How Much Do Bosses Influence Job Satisfaction and Retention?

Ethical concerns and overworking the team top the list, but even “pet peeves” like disorganization and micromanagement frustrate employees.


Top Boss-Related Reasons Employees Leave Their Jobs

Relationship friction and unfair treatment are the biggest drivers of turnover.


Types of Retaliation Employees Report After Speaking Up

More than 3 out of 4 employees reported experiencing some form of retaliation. This illustrates how critical psychological safety is in the workplace.


BambooHR’s (2025) report makes it clear that a good or bad boss impacts the workplace and how people feel about their jobs. A boss can either create satisfaction or cause people to feel fear and want to leave their role. The report also makes it clear how important autonomy, respect, psychological safety, and open feedback systems are.

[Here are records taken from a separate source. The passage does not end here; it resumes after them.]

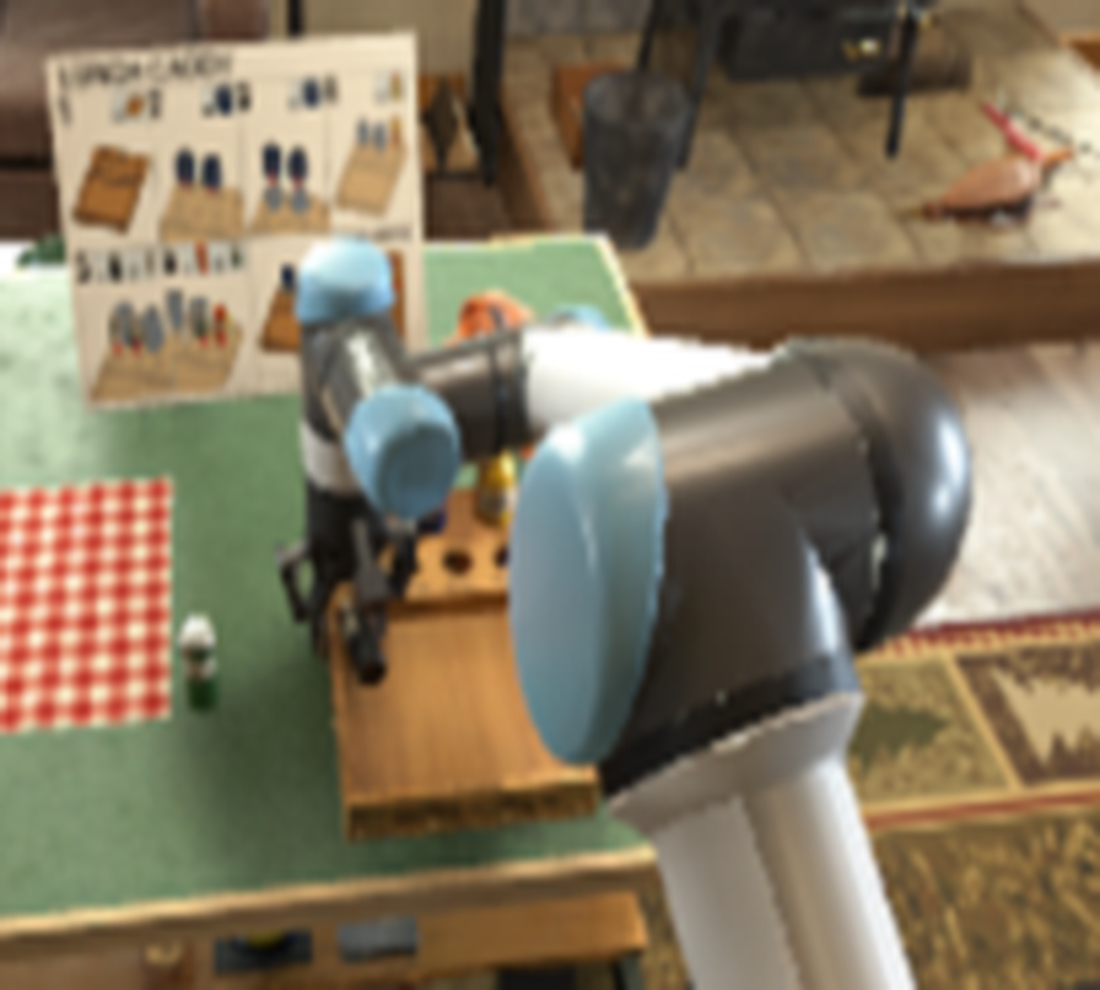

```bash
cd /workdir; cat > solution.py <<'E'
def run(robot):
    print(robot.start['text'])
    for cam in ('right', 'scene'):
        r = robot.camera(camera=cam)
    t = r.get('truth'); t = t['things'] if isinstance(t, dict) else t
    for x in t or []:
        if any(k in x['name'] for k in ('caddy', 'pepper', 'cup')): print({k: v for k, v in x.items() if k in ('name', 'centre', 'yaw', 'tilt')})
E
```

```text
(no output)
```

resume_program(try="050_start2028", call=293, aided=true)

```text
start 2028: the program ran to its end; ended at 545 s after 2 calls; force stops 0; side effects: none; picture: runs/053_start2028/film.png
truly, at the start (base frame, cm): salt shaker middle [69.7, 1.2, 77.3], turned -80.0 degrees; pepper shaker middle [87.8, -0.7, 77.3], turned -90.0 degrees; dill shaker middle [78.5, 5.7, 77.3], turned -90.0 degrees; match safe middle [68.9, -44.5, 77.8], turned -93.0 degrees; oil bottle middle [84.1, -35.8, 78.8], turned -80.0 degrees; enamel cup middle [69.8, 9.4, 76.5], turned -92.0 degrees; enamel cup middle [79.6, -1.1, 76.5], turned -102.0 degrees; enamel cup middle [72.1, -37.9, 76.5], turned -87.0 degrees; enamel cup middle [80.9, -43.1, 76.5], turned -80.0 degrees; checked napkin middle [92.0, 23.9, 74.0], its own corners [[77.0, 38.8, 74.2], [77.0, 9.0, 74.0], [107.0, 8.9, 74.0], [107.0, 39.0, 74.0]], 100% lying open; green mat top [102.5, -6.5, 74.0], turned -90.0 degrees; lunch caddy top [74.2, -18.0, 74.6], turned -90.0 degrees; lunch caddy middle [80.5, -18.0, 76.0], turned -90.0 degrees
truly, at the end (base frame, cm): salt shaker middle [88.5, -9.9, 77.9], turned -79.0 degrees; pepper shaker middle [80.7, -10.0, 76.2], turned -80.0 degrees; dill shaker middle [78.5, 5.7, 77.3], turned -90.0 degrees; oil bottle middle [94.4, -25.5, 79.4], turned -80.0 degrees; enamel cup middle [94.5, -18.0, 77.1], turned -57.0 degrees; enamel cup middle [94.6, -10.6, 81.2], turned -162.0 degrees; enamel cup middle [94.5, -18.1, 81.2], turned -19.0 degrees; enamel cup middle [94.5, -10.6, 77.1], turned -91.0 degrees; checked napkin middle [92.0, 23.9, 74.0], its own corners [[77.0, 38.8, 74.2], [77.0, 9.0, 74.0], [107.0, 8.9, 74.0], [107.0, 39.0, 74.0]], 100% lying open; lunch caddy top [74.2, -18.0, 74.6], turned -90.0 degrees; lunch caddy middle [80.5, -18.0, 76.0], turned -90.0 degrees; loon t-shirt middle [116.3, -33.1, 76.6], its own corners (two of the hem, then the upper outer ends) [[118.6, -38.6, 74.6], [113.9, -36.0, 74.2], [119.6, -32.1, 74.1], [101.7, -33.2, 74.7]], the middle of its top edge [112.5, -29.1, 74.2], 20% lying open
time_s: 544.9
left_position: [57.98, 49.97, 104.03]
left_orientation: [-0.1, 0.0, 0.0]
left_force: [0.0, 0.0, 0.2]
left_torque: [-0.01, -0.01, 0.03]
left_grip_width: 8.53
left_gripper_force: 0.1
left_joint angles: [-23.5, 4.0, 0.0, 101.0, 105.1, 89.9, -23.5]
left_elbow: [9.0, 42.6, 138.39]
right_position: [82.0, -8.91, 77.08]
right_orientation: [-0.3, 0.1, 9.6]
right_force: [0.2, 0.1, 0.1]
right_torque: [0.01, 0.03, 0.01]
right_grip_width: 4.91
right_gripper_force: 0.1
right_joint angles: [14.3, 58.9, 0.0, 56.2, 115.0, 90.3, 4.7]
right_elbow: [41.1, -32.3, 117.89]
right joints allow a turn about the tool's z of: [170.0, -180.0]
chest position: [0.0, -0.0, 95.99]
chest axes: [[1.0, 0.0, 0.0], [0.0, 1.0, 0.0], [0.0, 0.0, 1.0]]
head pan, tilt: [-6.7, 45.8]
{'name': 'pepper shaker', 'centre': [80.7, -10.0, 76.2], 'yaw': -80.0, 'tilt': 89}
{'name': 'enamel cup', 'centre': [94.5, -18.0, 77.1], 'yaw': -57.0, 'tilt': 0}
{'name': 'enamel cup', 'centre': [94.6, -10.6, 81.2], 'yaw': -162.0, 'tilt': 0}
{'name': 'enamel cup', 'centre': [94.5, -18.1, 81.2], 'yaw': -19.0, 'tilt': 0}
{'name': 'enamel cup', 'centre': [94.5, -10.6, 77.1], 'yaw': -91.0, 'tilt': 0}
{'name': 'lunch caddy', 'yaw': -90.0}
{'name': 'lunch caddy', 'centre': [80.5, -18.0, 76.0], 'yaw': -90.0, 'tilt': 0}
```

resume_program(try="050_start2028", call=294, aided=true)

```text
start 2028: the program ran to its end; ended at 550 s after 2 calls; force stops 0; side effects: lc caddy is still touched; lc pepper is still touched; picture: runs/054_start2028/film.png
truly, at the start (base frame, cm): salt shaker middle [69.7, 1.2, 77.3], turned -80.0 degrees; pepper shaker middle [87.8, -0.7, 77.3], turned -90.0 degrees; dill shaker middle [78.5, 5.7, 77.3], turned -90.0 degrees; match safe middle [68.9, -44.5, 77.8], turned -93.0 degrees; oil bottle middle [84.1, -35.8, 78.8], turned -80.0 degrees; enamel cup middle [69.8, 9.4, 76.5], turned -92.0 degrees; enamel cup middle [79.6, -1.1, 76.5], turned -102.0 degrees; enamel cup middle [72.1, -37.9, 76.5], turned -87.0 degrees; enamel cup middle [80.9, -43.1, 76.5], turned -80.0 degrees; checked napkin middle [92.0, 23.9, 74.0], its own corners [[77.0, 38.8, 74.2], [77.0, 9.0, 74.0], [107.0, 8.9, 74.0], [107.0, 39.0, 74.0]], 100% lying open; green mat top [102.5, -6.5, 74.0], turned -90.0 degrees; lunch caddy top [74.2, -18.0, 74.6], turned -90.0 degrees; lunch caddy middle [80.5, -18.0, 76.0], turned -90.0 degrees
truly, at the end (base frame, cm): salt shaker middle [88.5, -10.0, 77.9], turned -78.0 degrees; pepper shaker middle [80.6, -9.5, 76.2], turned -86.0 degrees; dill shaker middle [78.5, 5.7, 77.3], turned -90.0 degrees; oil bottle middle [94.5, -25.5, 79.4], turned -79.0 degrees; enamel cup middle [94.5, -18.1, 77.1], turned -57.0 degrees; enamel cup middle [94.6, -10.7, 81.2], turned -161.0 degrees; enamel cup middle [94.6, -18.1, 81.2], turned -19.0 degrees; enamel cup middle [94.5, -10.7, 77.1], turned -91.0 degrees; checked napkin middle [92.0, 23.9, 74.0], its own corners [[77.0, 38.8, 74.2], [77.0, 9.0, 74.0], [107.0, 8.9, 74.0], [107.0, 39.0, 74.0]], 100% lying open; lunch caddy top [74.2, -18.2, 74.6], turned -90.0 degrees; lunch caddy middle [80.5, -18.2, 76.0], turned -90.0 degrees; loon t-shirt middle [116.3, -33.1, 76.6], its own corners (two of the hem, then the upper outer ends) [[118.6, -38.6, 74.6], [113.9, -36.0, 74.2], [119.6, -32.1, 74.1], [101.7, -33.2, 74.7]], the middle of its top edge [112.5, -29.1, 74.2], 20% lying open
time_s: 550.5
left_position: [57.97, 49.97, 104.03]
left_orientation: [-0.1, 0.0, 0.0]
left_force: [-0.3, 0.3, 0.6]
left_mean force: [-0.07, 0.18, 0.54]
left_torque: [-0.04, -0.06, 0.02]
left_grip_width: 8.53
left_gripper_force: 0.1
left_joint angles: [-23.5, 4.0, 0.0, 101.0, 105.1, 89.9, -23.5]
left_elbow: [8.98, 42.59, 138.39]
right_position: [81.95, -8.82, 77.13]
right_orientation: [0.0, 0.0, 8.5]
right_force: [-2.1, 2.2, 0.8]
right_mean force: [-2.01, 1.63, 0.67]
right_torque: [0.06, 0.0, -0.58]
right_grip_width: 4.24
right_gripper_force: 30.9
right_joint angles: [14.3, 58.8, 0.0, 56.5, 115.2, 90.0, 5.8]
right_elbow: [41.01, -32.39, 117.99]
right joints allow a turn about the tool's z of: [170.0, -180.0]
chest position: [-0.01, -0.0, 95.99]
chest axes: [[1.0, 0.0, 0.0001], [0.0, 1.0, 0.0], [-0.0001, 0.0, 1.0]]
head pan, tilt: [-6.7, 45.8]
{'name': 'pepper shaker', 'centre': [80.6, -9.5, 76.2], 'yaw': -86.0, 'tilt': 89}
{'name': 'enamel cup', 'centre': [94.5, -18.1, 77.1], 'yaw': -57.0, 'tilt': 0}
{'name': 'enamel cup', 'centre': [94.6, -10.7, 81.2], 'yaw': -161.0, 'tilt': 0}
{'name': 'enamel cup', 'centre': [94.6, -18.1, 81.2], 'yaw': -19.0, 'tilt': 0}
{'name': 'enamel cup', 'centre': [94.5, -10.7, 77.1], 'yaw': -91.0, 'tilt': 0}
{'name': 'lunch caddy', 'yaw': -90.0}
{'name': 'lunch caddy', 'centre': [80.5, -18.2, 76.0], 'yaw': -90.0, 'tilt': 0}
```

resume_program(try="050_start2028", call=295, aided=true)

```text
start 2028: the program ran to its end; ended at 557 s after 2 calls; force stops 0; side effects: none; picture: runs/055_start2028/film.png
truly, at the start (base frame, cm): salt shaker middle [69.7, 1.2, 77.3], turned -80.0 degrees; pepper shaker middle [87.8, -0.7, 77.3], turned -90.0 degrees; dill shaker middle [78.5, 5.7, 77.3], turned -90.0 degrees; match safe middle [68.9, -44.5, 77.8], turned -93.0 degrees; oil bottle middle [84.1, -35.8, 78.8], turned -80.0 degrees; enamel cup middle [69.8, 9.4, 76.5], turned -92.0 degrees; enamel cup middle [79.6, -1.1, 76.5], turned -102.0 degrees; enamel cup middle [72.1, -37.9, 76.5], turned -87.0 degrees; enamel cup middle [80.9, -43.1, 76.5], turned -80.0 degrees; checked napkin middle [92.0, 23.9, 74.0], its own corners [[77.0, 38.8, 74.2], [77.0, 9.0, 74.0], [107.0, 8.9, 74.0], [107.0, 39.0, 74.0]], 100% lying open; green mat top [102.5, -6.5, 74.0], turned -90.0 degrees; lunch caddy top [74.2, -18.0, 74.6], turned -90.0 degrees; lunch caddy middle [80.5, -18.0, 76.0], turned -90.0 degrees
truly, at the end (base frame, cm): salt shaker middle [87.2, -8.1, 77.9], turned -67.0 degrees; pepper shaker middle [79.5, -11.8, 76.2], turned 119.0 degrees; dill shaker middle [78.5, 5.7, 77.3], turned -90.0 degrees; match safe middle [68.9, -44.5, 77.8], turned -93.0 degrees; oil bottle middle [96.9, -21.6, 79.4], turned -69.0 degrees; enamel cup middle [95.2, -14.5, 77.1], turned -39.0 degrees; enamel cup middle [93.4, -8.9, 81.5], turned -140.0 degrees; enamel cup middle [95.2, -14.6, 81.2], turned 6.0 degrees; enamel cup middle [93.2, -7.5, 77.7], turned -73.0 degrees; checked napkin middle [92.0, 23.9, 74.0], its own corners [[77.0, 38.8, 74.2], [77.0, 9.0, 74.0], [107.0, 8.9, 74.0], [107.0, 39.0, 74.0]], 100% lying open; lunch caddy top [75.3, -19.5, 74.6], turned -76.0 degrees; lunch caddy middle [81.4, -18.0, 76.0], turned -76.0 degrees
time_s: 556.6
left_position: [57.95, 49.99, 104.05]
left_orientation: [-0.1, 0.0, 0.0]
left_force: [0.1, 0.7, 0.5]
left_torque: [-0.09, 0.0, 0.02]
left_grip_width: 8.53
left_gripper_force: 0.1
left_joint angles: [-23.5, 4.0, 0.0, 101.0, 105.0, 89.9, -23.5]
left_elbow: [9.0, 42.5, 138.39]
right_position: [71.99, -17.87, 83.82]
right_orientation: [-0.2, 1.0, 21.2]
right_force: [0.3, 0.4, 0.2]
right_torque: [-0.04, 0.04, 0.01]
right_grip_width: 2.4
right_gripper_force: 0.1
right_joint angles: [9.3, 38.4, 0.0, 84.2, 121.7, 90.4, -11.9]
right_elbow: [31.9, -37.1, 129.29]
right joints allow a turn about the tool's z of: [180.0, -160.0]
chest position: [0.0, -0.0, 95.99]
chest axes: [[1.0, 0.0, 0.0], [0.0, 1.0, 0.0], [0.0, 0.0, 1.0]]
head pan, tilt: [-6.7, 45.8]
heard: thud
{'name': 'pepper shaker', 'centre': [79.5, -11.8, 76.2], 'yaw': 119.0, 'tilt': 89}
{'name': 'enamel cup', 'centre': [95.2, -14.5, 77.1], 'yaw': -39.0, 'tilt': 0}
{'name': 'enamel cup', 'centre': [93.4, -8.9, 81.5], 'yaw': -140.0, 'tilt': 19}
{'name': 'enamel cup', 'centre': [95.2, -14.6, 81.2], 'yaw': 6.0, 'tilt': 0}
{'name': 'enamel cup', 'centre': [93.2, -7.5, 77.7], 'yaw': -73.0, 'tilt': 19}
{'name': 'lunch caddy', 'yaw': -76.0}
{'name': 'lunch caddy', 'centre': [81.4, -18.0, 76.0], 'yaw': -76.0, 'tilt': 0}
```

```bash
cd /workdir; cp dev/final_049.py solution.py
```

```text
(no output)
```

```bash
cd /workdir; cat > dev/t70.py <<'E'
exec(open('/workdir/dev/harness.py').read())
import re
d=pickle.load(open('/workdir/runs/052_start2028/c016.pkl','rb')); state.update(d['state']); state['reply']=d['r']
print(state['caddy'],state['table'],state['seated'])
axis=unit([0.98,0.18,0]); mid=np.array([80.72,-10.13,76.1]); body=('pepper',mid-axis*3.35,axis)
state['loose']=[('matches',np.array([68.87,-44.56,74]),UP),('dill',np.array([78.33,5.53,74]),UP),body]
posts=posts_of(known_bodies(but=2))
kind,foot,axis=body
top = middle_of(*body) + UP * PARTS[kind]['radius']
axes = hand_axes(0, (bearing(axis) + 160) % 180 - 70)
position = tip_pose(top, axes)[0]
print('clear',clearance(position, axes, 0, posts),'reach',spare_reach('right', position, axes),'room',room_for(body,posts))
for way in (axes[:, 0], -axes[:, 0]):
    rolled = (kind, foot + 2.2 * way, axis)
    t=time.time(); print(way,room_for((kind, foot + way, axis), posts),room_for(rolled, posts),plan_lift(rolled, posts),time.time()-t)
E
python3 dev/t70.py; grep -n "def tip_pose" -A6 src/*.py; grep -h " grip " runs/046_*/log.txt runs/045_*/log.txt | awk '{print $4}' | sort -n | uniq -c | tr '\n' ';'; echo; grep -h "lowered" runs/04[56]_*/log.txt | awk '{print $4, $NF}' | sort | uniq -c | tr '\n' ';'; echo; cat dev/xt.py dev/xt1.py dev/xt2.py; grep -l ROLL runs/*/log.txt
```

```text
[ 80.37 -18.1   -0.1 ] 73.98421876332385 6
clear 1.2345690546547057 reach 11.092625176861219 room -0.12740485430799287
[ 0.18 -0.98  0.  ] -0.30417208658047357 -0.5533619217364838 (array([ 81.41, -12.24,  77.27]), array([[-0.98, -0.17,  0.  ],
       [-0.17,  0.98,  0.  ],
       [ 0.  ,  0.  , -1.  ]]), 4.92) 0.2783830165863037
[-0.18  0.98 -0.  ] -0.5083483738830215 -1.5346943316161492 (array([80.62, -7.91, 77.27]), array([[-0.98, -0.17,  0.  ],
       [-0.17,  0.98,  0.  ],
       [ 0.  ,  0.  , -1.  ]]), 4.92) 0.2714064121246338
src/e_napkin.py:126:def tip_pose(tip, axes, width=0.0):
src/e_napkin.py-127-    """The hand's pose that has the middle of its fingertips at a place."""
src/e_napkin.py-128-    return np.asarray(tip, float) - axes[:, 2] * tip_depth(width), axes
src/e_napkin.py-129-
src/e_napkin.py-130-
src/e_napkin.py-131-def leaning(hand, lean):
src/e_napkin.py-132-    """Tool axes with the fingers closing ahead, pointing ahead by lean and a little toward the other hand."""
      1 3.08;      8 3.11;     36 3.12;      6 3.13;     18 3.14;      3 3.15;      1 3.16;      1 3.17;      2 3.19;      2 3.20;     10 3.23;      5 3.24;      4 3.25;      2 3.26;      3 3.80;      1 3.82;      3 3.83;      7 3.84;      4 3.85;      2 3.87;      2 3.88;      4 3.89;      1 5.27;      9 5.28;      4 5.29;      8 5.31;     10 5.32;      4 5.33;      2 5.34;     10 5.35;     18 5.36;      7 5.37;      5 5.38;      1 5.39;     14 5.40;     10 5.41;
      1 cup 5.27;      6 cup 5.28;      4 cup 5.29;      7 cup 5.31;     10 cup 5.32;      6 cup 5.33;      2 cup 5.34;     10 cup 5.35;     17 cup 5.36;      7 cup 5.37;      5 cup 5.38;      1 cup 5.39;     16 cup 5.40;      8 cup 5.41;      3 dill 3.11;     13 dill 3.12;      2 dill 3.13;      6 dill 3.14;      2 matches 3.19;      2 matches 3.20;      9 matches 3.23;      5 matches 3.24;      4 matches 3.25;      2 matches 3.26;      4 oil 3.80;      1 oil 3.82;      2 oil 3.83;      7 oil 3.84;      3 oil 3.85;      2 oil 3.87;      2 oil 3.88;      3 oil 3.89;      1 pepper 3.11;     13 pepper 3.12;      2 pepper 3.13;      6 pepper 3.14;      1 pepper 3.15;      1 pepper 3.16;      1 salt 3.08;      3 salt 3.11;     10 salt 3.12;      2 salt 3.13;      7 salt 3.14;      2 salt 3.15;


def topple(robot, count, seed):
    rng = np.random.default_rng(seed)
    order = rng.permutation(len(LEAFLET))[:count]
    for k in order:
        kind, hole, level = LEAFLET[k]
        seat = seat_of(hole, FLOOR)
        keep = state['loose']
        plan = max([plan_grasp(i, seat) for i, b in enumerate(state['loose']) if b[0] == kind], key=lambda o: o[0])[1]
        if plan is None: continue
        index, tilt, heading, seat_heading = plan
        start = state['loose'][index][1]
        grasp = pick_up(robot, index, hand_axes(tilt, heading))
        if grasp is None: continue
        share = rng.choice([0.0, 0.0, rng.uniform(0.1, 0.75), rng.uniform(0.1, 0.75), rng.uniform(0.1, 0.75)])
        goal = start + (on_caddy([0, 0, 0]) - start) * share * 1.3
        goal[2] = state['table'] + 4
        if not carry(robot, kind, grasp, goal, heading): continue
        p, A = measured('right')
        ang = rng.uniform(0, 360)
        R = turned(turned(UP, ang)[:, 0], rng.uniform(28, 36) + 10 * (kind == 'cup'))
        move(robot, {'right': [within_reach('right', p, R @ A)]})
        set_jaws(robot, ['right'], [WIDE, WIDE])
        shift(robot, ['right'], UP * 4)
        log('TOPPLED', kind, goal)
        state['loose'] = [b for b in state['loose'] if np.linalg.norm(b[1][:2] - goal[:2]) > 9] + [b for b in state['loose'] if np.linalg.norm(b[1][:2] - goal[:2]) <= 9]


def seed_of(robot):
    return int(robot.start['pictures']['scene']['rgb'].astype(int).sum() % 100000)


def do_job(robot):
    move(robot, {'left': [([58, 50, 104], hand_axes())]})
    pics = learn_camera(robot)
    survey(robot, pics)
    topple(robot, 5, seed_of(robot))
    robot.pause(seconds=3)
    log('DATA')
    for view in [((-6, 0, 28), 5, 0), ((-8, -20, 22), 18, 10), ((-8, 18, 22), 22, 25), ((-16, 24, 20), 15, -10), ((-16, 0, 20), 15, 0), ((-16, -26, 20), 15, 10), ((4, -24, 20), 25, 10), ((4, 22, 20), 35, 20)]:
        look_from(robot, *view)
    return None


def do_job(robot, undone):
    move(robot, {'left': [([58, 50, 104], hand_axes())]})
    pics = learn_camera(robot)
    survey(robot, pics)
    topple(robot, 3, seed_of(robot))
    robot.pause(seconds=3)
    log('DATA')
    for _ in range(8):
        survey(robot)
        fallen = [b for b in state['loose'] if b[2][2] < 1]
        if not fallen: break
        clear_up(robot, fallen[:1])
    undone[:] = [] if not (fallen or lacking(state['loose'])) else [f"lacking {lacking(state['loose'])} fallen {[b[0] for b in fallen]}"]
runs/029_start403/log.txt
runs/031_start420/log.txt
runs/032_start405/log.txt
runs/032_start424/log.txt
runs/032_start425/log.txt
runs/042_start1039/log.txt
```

Now, given that Spirence is a platform designed for helping everyone achieve whole-person-mastery through engaging, relevant content focused on mental health and leadership skills development, I wanted to dive a bit further into some existing research to see what other effects having a “bad boss” might have on a person’s well-being, motivation, and more.


Bad Bosses and Burnout, Motivation, Engagement, and Mental Health

The BambooHR (2025) study discussed employee dissatisfaction when a “bad boss” looms over employees, and that dissatisfaction could be a motivating factor for people to seek work elsewhere. What I wanted to know is what happens before a person reaches the point of quitting? How are they affected personally and professionally?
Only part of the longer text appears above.